00:00 3 Gennaio 2019

Un mese di gennaio dalle caratteristiche più instabili e fredde

Si rafforza l'ipotesi di una nuova fase atmosferica più fredda ed instabile nel mese di gennaio.

Un mese di gennaio dalle caratteristiche più instabili e fredde

La circolazione atmosferica relativa a questo mese di gennaio 2019, sembra avviata verso una fase prolungata di instabilità a carattere freddo. Questa è l’idea suggerita dai principali modelli a nostra disposizione, i quali mettono in luce un’evoluzione del tempo piuttosto interessante nella prima metà del nuovo mese. A livello puramente circolatorio, i protagonisti in gioco saranno sempre due; da un lato il potente anticiclone sull’oceano Atlantico, dall’altro le masse d’aria più fredde ed instabili di derivazione artica.

Forse per effetto del tanto discusso stratwarming, la prima decade di gennaio vedrà una graduale attenuazione della cosiddetta ‘tensione zonale’, cioè nella forza e nell’intensità della corrente a getto occidentale che lascerà il posto ad una circolazione più propensa agli scambi meridiani tra le masse d’aria.

E’ un processo che potrebbe favorire un raffreddamento prolungato delle lande nord-est europee ma questa volta l’aria fredda oserebbe anche di più, propagandosi verso il Mediterraneo e raggiungendo il nostro Paese in più di un’occasione, dando vita ad un mese di gennaio finalmente dalle caratteristiche più invernali.

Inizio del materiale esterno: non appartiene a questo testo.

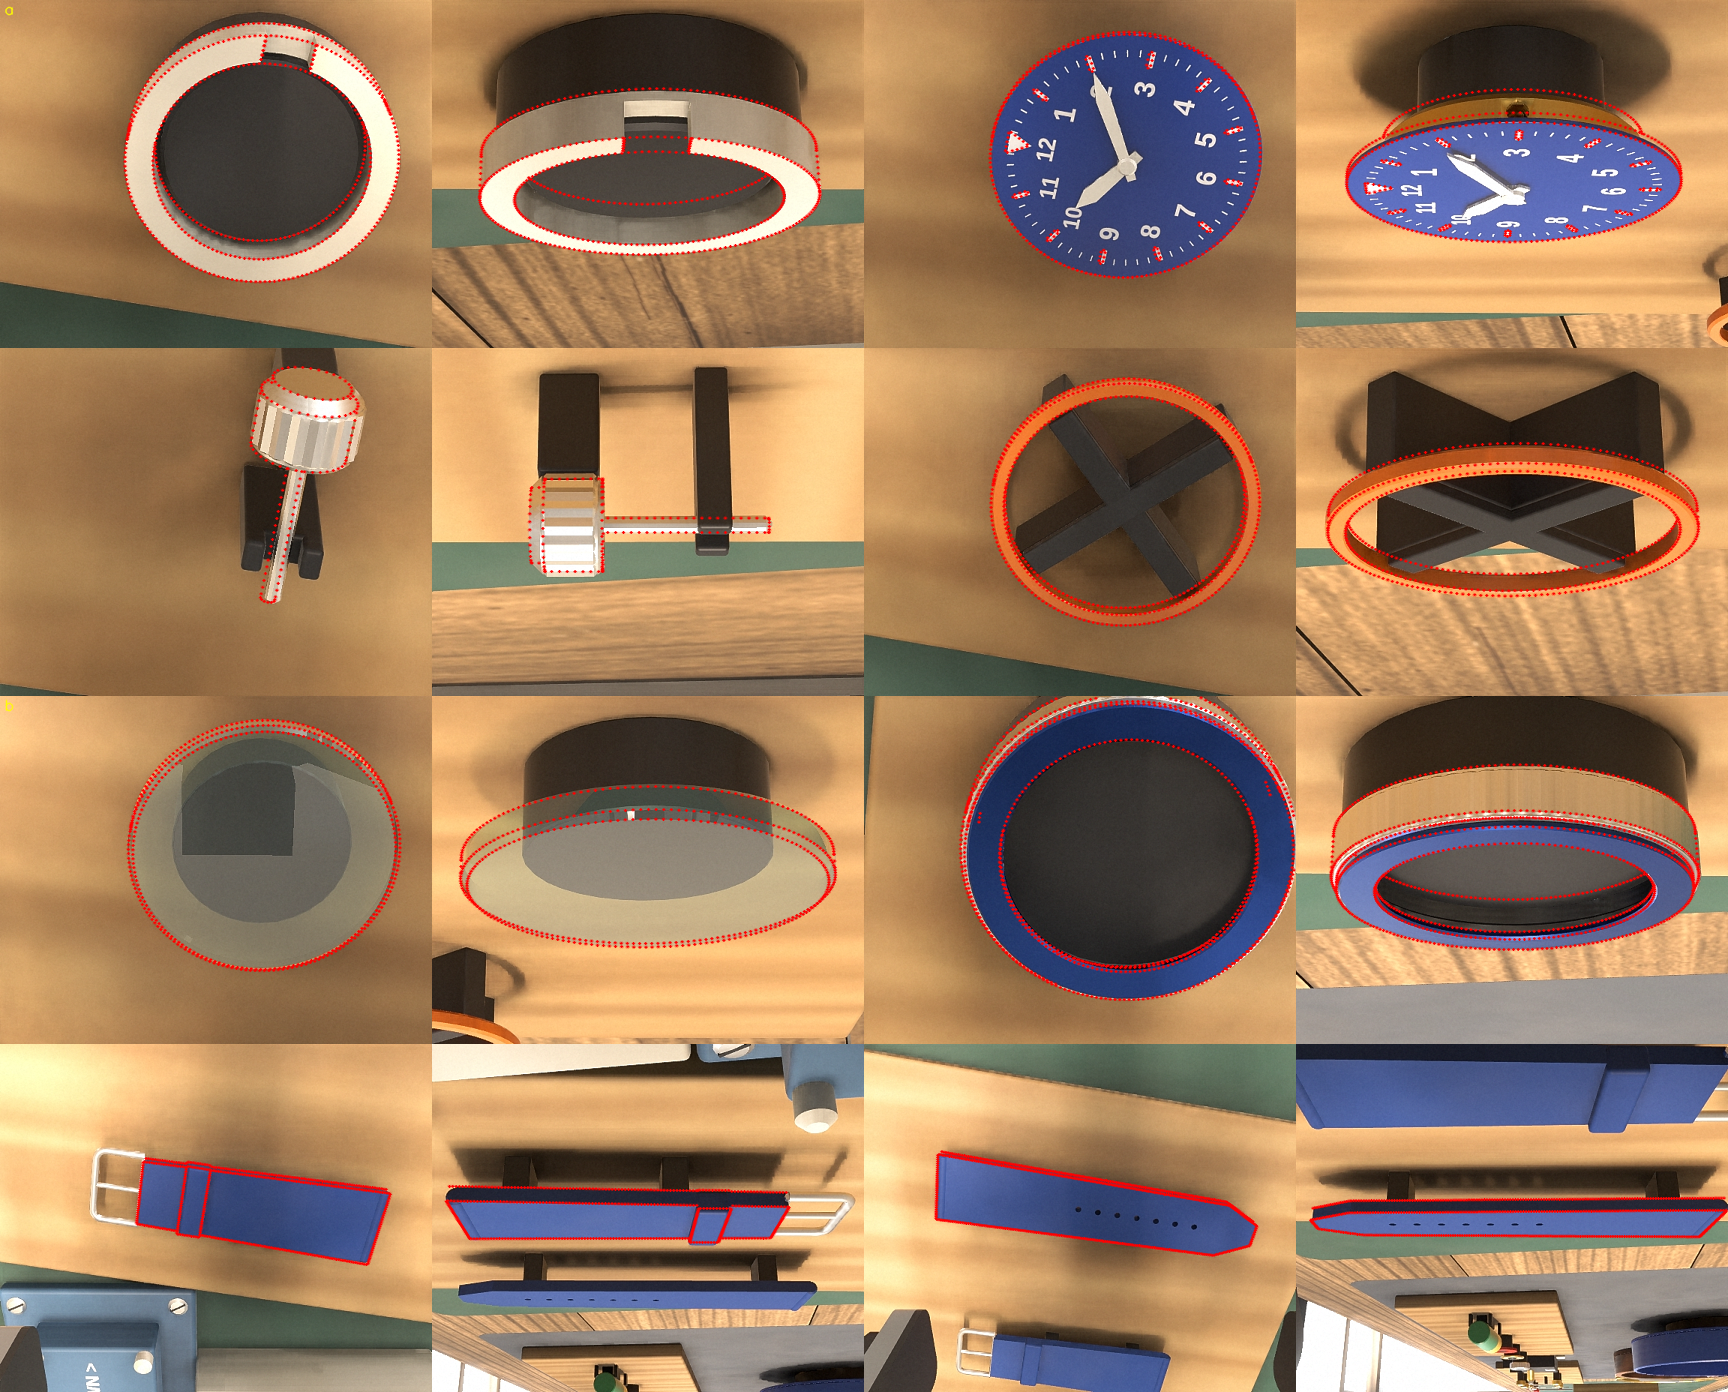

La direzione di provenienza dei venti in quota sarà prevalente di tipo settentrionale oppure nord-orientale, i valori di temperatura acquisteranno nei prossimi giorni caratteristiche altalenanti, con riprese improvvise soprattutto sulle regioni occidentali (weekend sabato 12, domenica 13) e diminuzioni altrettanto imprevedibili.

Le precipitazioni saranno concentrate soprattutto sulle regioni meridionali,
sebbene il quadro sinottico generale non escluda la possibilità di ciclogenesi sul Mediterraneo centrale, in grado di portare maltempo anche al nord.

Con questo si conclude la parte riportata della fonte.